Kainatı kutsal bir kitap olarak görürsek, her yaratılan o kitabın şüphesiz birer ayetidir. Tek başlarına zaman zaman varlık nedenlerini sorgulasak bile o bütünün eşsiz ahengi içerisinde hepsinin anlatacağı bir hikayesi muhakkak olacaktır. Doğal taşlar dünyanın üzerine kazınmış sessiz şiirleridir adeta. Sanki breş (breccia) taşlar da o şiirlerin kafiyeleri. Her mısrayı bir diğerine bağlayan sanat…
Dünyanın en eski ve ihtişamını kaybetmeyen mısraları beyaz taşlarsa, o güzellikleri hala ayakta tutan ve birleştiren de breş taşlardır. Beyazın doğal afetlerle, kışlarla, yazlarla, zamanla savaşından aldığı yaraların iyileştirici tedavisi onlar. Savaştıkça, yaralandıkça, iyileştikçe ortaya çıkan güzellikler… Onlar yaşama tutunmanın, her ne olursa olsun hayatta kalma mücadelesinin eşsiz örneklerdir. Ve belki de bu yüzden, dünya yeniden karışmışken, dünya yeni bir mısraya başlama gayreti gösterirken, günümüz kaotik yaralı ortamının insana direnme gücünü yansıtması açısından, bir sonraki mısraya geçebilme gayreti verebilmesi açısından, hayatlarımızda, tasarımda bir yükselişe geçtiler.
Altın sarı saltanatı temsil ettiği kadar kırmızı ve viola tonları da savaşı ve mücadele azmini gösterir.

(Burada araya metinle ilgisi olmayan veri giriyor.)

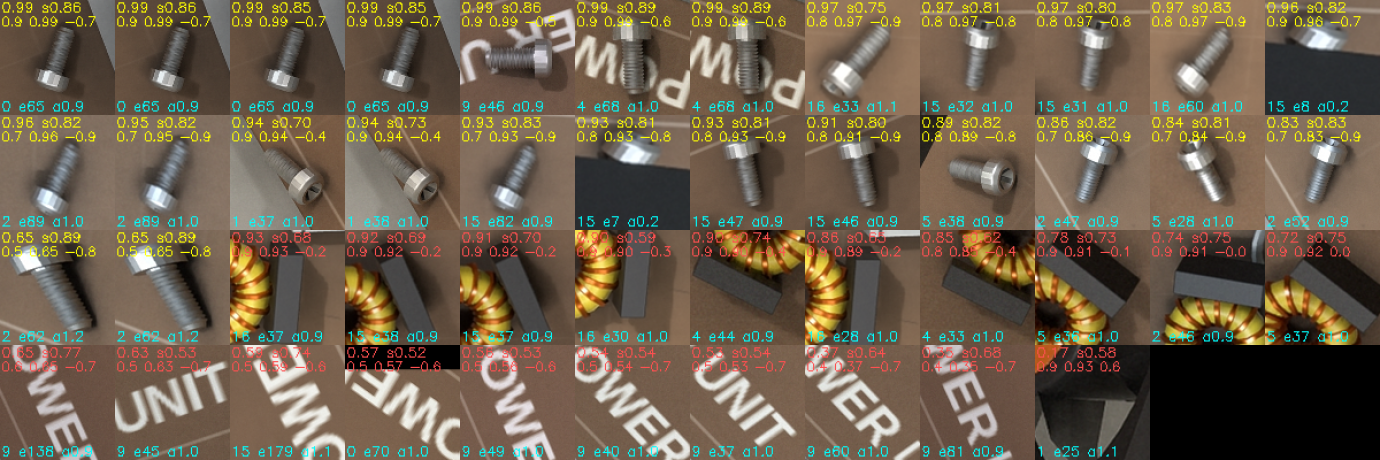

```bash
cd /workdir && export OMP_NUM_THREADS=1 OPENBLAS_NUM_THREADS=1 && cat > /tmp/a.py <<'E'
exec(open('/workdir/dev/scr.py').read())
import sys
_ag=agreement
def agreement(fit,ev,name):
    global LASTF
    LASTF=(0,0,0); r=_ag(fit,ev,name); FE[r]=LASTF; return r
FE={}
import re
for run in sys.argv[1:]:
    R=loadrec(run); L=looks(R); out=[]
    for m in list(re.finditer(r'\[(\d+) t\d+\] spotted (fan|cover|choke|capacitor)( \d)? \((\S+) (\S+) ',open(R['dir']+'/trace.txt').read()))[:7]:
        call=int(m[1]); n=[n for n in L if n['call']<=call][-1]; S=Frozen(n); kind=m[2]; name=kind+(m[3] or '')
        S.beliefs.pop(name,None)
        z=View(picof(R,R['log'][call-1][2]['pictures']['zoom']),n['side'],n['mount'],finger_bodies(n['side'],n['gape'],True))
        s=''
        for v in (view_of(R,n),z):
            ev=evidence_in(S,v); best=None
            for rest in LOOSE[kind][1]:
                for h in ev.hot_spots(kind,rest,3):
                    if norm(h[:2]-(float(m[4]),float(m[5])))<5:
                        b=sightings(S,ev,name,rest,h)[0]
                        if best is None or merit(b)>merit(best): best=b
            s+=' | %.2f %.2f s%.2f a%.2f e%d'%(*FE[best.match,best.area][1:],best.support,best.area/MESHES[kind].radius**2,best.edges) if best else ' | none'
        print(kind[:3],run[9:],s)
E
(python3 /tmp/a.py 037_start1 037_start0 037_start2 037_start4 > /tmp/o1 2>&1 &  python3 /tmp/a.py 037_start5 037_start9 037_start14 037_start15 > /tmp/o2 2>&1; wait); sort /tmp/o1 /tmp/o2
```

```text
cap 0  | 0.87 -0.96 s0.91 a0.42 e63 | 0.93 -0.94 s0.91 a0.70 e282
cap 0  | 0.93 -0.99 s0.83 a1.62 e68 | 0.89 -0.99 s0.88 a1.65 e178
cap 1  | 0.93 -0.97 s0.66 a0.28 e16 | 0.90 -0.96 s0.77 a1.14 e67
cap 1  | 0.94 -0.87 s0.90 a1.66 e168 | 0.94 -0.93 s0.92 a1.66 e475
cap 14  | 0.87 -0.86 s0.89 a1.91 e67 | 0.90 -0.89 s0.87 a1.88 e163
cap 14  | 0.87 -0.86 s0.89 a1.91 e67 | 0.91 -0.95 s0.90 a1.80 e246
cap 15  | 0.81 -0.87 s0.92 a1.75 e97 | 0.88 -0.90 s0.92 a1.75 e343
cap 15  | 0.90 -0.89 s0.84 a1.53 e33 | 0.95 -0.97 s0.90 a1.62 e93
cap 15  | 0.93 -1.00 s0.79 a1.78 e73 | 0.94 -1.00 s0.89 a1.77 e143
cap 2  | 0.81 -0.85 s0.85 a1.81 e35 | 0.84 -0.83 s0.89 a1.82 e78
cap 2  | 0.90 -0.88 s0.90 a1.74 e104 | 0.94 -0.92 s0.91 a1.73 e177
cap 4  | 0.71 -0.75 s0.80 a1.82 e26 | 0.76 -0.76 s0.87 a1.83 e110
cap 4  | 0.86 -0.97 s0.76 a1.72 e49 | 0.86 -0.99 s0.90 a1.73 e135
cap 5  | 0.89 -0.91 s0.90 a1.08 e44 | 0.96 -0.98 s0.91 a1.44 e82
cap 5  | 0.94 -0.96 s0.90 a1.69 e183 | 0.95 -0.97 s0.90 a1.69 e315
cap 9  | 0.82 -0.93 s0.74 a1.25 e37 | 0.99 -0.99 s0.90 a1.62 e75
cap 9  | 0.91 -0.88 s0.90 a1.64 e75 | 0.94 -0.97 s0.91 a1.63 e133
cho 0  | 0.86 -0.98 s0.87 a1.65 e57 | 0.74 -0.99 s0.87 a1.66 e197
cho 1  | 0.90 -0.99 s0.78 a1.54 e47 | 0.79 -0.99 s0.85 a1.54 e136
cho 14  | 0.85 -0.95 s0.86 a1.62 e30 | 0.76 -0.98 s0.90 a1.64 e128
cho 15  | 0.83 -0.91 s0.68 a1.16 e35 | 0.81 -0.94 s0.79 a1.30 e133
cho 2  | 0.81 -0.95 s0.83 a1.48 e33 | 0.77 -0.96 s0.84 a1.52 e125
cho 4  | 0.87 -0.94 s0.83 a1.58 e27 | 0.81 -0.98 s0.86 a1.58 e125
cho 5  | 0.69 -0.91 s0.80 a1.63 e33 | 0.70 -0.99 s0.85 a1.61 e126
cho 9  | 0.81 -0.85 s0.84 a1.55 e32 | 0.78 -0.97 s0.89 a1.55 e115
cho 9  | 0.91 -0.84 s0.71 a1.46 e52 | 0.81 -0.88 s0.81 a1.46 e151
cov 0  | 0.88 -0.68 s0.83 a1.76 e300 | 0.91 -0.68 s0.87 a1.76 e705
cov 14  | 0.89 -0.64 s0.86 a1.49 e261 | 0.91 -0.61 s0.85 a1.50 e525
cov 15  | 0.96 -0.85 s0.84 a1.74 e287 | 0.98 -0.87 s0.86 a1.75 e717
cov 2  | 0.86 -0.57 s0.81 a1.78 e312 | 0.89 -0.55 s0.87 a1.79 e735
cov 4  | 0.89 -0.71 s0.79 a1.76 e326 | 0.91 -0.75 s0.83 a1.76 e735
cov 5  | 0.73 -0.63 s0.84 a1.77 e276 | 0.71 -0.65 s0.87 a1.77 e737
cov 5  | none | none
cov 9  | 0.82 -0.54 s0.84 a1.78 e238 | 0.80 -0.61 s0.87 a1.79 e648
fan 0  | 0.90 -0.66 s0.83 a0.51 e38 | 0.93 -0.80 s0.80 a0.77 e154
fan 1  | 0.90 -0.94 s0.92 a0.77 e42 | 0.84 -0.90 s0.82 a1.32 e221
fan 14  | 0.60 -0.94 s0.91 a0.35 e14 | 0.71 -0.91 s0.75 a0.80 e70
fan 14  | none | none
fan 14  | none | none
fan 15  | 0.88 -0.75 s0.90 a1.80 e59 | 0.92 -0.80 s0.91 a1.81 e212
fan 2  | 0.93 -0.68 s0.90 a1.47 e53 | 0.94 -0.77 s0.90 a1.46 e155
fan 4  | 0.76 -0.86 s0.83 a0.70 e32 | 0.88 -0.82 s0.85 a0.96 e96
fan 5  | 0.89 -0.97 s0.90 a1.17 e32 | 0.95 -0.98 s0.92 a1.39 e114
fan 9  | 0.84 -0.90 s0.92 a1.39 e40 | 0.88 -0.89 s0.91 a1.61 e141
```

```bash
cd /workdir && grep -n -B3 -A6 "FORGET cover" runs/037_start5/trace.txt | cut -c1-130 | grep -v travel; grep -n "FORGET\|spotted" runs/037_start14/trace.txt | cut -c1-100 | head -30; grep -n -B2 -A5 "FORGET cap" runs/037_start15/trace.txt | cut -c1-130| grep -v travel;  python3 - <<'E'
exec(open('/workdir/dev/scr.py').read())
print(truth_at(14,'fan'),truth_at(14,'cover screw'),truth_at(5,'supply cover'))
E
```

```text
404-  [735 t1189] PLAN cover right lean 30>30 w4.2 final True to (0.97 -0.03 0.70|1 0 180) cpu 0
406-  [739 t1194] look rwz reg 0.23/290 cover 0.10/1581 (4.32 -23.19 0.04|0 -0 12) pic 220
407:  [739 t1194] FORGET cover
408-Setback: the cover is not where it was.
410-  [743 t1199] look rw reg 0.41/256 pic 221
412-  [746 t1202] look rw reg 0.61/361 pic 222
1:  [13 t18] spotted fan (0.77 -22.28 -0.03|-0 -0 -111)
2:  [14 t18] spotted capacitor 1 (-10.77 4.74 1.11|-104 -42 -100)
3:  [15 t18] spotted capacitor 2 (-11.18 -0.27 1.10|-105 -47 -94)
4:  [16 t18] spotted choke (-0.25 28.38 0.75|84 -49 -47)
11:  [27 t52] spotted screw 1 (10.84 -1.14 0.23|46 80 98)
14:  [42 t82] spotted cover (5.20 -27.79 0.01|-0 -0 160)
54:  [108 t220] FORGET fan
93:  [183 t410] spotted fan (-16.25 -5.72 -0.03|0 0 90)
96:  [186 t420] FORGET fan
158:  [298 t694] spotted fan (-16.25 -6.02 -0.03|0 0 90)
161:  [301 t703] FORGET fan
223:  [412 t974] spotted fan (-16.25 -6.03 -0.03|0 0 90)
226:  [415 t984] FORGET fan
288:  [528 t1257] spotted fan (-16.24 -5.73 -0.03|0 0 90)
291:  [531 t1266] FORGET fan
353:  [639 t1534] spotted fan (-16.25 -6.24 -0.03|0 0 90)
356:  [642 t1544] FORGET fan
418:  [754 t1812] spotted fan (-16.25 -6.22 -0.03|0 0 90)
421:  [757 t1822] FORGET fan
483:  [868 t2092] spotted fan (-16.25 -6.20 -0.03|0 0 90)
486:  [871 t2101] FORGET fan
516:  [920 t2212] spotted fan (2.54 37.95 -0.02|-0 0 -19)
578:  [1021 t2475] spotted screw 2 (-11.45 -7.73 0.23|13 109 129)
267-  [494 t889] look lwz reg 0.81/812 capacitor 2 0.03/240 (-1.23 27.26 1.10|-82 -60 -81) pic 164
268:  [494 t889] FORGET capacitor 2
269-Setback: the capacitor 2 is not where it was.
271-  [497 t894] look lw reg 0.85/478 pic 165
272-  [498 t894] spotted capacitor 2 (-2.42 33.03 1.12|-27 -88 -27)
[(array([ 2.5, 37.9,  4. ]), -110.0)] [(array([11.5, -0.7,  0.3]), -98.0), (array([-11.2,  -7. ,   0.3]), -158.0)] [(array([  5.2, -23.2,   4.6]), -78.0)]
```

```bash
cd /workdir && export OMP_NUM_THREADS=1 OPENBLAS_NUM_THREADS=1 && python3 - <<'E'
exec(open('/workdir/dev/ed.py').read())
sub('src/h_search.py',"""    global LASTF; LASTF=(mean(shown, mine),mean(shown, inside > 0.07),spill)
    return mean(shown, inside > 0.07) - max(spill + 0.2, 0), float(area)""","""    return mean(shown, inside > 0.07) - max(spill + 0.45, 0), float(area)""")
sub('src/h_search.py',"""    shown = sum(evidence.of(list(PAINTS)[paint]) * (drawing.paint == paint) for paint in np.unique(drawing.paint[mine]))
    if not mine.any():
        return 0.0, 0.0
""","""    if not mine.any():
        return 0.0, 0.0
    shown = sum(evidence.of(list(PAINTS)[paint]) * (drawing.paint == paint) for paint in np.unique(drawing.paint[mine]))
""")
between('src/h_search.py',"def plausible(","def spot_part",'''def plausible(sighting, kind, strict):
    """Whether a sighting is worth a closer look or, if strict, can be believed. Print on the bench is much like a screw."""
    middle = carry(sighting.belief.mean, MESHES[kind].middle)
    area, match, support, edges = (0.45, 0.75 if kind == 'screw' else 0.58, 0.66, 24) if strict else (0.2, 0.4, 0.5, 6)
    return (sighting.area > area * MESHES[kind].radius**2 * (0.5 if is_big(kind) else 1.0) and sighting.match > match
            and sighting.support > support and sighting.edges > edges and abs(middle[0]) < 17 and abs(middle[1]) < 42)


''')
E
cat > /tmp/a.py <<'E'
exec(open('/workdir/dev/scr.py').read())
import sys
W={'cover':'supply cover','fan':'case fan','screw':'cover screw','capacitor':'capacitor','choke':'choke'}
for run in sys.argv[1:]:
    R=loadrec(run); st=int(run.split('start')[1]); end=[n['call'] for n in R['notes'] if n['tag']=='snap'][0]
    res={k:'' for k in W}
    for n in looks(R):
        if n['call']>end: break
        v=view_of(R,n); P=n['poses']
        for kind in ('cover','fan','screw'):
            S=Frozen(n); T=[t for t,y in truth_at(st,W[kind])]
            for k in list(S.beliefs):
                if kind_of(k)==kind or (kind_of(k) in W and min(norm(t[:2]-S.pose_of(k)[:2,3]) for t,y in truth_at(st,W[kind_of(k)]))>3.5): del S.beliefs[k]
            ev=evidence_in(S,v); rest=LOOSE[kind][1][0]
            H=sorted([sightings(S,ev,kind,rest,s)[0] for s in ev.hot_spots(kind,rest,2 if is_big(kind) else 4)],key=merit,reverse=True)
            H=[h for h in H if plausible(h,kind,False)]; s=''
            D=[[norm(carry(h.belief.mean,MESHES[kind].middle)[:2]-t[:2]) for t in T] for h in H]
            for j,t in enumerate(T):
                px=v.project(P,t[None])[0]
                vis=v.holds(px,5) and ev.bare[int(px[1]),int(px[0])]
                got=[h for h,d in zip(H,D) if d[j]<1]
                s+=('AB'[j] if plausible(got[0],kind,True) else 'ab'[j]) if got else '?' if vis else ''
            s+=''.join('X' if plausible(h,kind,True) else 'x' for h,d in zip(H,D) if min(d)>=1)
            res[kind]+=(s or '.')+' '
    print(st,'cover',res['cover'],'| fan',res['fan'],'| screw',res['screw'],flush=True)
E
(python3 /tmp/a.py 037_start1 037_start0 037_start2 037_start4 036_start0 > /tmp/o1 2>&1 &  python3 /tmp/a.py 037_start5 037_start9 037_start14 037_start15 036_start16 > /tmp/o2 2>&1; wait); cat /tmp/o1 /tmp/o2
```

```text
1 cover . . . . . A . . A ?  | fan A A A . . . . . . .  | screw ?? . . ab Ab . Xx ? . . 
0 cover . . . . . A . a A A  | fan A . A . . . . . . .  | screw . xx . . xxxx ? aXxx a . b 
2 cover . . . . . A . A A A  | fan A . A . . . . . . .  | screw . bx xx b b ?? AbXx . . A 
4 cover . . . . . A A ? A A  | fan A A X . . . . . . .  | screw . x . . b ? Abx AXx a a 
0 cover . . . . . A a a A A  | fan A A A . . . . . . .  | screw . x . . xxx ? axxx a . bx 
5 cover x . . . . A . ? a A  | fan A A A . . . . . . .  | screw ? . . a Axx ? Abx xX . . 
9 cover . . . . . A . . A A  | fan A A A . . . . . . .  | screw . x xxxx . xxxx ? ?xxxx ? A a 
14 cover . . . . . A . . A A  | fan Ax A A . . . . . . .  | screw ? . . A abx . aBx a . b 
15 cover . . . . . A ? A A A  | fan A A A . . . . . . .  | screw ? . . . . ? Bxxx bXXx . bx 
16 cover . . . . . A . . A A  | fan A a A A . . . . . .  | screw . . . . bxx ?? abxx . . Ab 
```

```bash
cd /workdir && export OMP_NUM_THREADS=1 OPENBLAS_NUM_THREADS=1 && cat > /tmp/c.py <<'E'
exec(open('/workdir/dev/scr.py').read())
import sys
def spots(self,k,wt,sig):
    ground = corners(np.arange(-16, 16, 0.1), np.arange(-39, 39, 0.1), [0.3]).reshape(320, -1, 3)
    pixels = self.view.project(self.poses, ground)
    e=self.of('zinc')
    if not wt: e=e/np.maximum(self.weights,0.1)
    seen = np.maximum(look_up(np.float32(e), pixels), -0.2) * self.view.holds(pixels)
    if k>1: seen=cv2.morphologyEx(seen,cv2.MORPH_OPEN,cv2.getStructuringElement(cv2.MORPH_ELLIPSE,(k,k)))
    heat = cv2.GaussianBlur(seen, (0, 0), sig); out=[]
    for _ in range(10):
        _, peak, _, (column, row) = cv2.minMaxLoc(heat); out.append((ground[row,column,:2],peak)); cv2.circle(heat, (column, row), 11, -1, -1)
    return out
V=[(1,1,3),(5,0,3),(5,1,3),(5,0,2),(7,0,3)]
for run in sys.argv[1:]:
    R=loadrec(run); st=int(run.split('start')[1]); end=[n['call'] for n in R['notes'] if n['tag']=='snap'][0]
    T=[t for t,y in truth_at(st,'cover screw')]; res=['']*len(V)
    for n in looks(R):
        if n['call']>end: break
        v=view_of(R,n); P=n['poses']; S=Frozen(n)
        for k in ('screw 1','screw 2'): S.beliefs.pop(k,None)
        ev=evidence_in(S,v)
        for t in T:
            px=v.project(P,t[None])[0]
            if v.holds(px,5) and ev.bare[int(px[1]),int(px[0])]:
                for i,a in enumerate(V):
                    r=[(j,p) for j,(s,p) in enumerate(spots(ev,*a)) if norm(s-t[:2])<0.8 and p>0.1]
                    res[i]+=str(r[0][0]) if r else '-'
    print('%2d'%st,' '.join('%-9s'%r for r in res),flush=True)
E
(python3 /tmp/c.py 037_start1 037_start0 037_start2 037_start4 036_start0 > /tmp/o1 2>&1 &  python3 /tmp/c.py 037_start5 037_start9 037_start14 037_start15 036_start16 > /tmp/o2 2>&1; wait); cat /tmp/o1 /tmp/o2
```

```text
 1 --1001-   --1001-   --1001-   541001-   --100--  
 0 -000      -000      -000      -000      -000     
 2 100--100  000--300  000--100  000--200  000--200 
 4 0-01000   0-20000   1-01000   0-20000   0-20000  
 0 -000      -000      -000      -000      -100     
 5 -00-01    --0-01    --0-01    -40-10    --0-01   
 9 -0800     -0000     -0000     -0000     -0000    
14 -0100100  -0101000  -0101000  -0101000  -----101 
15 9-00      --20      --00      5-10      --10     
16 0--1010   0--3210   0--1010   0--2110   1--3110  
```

Bir tahta oturmak için çekişen iki hanedan gibi. Kim bilir bu yüzdendir belki bu iki rengi taşıyan breş taşların en fazka revaçta olması. Son zamanların tahta en yakın adayı VIOLA.
Aizonai Antik Kentinden, Efesteki Celcius Kütüphanesine kadar birçok eski yapıda bilhassa sütunlarda görmek mümkün Viola’yı, Türkiye’deki adıyla Afyon Menekşe.
Violayı nasıl tanımlarsınız derseniz, bana göre: Kalın akıcı ve göz alıcı damarlarıyla klasik bordo, zaman zaman küçük roller çalan rafine bir gri, zamansız beyazın şık ve kaotik bir harmanı diyebilirim. İyi bir Viola tasarımı desendeki gözlerin büyüklüğü, desenlerin belirgin kalınlıkta orta koyulukta bordo-menekşe renk tonlamaları ve zemin renginin ne kadar beyaz olduğu ile ölçülebilir. Doğal malzemede her istediğimizi dört dörtlük bulamayacağımız aşikar. Beyaz gözler yer yer krem sarıya dönebilir ama ne kadar beyaza yakınsa o kadar tercih edilir. Gözler zaman zaman küçülür. Makbul olanı büyüklerin de desende kendilerine yer bulabilmesidir. Üretimde klasik ocakçılıktan, maksimum blok verimi almaya çalışmaktan ziyade, bu taşın makbul olan karakterini ön plana çıkartmaya çalışmak esas olan. Her zaman hatırlattığım gibi bu tarz egzotik taşlarda önemli olan bloğun büyüklüğü değil plakanın yüzünün büyüklüğüdür. Daha çok bloktan ziyade daha güzel plaka yüzeyi üretimde ilk prensip olmalı.
Bu tarz taşlar sökümden daha güzel deseni yansıtan blok nasıl alabilirim mantığı ile blok üretimi kurgulanması gereken taşlar. Elbette ki hiçbir şey dört dörtlük değil. Bazen griler daha artabilir. Bazen de beyazlar daha krem olabilir, muhakkak bu blokların da ekonomik değeri vardır. Pazarlama noktasında fiyatlandırma bu noktada ön plana çıkmaya başlıyor. Breş malzemelerde üretim yapmanın da zorluğu bu maalesef. O yüzden fiyat yelpazesi geniş olmak durumunda. Standart bir fiyat skalası oturtmaktan ziyade blok blok taşın değerinin ön görülmesi daha doğru olacaktır.